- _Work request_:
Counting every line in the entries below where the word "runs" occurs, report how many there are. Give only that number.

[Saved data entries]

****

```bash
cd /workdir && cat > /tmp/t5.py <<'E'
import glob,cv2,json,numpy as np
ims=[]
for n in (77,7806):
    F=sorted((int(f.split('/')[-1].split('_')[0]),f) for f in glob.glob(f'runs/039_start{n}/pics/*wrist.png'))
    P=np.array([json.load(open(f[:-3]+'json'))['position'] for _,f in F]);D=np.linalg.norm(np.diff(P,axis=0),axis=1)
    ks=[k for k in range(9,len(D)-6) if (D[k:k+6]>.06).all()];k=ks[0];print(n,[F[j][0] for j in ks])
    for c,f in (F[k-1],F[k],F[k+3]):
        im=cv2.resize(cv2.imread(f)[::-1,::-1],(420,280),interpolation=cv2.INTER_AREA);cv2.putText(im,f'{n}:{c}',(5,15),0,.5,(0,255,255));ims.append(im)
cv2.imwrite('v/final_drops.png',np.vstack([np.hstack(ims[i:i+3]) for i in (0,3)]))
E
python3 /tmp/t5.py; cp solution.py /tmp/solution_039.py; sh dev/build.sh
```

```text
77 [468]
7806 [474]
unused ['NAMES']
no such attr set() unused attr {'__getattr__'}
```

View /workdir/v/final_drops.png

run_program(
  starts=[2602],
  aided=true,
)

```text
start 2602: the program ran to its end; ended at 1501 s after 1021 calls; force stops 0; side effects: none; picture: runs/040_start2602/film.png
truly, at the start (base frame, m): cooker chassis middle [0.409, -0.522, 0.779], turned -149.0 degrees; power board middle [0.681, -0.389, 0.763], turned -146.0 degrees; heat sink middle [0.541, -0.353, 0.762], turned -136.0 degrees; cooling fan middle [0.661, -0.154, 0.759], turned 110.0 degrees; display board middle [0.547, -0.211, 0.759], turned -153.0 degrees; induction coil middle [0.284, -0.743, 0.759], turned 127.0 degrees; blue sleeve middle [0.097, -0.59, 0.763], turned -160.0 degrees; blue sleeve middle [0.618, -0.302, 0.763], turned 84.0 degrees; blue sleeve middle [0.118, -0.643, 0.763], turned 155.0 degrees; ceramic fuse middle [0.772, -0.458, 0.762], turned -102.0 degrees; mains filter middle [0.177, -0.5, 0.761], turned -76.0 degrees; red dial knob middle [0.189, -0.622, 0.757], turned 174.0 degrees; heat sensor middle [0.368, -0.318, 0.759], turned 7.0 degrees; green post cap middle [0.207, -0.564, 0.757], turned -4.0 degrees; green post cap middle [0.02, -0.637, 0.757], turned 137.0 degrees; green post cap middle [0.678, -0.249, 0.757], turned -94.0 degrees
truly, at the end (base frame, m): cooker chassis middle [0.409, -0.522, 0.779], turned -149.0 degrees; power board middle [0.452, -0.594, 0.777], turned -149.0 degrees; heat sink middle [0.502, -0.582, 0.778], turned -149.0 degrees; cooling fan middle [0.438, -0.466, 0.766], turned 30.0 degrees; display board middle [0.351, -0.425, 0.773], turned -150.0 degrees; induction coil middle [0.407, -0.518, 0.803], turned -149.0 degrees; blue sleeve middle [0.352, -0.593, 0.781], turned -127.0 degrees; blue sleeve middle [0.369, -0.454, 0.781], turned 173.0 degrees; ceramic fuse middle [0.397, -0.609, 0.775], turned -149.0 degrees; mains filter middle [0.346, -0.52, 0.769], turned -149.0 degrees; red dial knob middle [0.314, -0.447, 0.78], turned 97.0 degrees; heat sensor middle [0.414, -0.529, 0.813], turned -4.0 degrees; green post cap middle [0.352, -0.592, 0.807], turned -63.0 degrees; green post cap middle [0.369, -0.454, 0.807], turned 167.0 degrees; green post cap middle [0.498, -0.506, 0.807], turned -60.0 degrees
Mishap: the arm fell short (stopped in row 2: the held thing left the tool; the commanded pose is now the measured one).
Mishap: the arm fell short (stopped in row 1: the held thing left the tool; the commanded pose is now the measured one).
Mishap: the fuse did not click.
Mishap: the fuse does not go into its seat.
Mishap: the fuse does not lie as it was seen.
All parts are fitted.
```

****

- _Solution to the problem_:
2